Acórdão nº 73/15.1GHSTC.E1 de Tribunal da Relação de Évora, 18 de Fevereiro de 2020

Magistrado ResponsávelMARTINHO CARDOSO
Data da Resolução18 de Fevereiro de 2020
EmissorTribunal da Relação de Évora

I Acordam, em conferência, na Secção Criminal do Tribunal da Relação de Évora: Nos presentes autos de Processo Comum com intervenção de tribunal singular acima identificados, do Juiz 2 do Juízo de Competência Genérica de Santiago do Cacém, do Tribunal Judicial da Comarca de Setúbal, o arguido EE foi, na parte que agora interessa ao recurso, condenado pela prática, em autoria material e na forma tentada, de um crime de furto qualificado, p. e p. pelos art.º 203.º, n.º 1, 204.º, n.º 1 al.ª f), 22.º e 23.º, do Código Penal, na pena de 1 ano e 6 meses de prisão efectiva.

2- Os motivos da discordância com a decisão contida na douta sentença, com a qual o arguido não se conforma, dizem respeito à escolha da pena aplicada- pena de prisão- e ao facto do julgador ter determinado a não suspensão da pena.

3- A moldura penal abstratamente aplicável ao crime de furto qualificado p. e p.pelo art. 204° n° 1 alinea f) do Codigo Penal é de pena de prisão até cinco anos ou pena de multa até 600 dias.

4- Por se tratar de tentativa, é aplicável a pena do crime consumado, especialmente atenuada (art 73° do código Penal) 5- Prescreve o art. 70° do Codigo Penal (Critérios da escolha da Pena):"Se ao crime forem aplicáveis, em alternativa, pena privativa e pena não privativa de liberdade, o tribunal dá preferência à segunda sempre que esta realizar de forma adequada e suficiente as finalidades da punição" .

6-0 Mt Juiz do Tribunal "a quo" optou pela pena de prisão, o que se afigura, desde logo, injustificado.

7 -O ora recorrente tem 4 antecedentes criminais, dois dos quais se referem a factos praticados há mais de 20 anos e os crimes então cometidos são de natureza diferente daquele que está aqui em apreciação.

8- Dos dois crimes cometidos nas duas últimas décadas, existe uma única condenação por crimes contra o património.

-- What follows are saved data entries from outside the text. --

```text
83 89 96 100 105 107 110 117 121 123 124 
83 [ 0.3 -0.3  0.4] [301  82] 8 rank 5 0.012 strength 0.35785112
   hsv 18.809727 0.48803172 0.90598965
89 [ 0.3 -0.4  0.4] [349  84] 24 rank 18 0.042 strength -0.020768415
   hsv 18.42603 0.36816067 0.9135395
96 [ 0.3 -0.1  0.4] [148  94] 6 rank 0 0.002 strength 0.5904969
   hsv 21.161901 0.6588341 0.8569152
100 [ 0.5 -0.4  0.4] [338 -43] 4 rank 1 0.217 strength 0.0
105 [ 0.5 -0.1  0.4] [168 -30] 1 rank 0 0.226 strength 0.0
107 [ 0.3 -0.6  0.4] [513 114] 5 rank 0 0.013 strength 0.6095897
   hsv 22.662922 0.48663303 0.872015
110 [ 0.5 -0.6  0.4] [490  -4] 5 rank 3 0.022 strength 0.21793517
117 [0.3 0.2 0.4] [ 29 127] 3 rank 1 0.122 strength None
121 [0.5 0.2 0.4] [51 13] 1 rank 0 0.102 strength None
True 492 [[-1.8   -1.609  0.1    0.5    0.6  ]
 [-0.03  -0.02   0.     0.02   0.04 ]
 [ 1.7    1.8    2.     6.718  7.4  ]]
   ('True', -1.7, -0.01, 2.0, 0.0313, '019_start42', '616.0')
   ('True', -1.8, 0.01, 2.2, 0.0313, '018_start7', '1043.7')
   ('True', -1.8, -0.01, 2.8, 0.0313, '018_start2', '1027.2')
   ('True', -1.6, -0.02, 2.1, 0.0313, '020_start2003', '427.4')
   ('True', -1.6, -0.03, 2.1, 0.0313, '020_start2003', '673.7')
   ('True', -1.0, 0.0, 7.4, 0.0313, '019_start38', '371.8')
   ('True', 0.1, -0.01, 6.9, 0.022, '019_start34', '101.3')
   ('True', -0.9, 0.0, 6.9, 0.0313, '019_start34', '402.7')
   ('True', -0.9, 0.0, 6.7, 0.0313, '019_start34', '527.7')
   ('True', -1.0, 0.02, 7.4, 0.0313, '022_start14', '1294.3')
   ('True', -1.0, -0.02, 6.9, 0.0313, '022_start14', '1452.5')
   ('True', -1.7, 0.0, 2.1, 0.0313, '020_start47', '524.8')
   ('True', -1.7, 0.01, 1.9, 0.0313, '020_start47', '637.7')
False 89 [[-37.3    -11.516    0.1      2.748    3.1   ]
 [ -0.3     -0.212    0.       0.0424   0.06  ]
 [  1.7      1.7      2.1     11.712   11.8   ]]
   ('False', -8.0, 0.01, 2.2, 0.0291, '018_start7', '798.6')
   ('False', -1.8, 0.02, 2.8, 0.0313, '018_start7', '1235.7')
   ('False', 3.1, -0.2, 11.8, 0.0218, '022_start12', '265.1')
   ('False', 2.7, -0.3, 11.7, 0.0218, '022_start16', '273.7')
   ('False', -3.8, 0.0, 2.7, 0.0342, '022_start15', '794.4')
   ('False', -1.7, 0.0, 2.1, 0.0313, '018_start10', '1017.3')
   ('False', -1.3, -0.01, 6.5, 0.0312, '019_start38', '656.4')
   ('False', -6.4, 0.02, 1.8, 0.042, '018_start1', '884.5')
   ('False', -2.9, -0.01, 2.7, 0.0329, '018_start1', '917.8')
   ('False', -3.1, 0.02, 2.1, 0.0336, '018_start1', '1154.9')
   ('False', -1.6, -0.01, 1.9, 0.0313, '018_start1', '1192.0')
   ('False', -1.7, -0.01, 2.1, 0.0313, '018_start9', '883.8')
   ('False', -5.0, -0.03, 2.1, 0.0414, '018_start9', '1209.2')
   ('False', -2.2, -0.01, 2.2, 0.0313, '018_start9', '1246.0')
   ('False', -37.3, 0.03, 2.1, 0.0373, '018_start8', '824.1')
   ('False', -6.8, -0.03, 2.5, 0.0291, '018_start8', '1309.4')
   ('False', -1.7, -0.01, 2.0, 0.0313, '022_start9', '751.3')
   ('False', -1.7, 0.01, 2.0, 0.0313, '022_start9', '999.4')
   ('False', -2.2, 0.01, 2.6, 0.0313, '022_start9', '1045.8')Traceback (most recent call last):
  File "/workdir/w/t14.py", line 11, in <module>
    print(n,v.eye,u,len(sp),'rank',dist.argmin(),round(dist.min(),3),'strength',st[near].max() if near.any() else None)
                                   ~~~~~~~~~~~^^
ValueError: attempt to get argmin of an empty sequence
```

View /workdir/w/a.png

Trata-se da condenação no âmbito do proc.

---/13.0GHSTC pela prática de um crime de furto simples em que foi aplicada ao arguido uma pena de multa.

9- Tendo em consideração o modo de entrada no estabelecimento e os concretos bens subtraídos, dos quais os arguidos não se chegaram a apropriar e que foram integralmente recuperados, bem como o seu valor (não concretamente apurado, mas não inferior a 102,00 E), afigura-se que o grau de ilicitude não é elevado.

10- Face a este circunstancialismo e ao facto de o arguido ter averbada uma única condenação pela pratica de crimes contra o património, na âmbito do já mencionado proc.

---/13.0GHSTC em que lhe foi aplicada pena de multa, entendemos que também neste processo lhe deveria ter sido aplicada uma pena de multa.

11- Sem prescindir e por mera cautela de patrocinio, ainda se acrescentará que, mesmo que se optasse pela pena de prisão por se entender que a pena de multa já não satisfaz, in casu, as exigências de prevenção geral e especial, aquela deveria ter ser suspensa na sua execução, nos termos dos artigos 50 e segs.do Codigo Penal.

12- Pelos motivos já expostos na parte C deste recuso, que aqui damos por integralmente reproduzidos.

13- Não foi solicitado qualquer relatório social em relação aos arguidos e o recorrente não compareceu às sessões de julgamento, de modo que, na douta sentença recorrida, nada ficou a constar a respeito das condições de vida do arguido e da sua integração social, profissional e familiar.

14- O arguido ainda não teve qualquer contacto com o sistema prisional e é o cuidador e suporte dos pais, ambos septuagenários e doentes, que com ele residem e dele dependem para as tarefas do quotidiano (does 1 a 3).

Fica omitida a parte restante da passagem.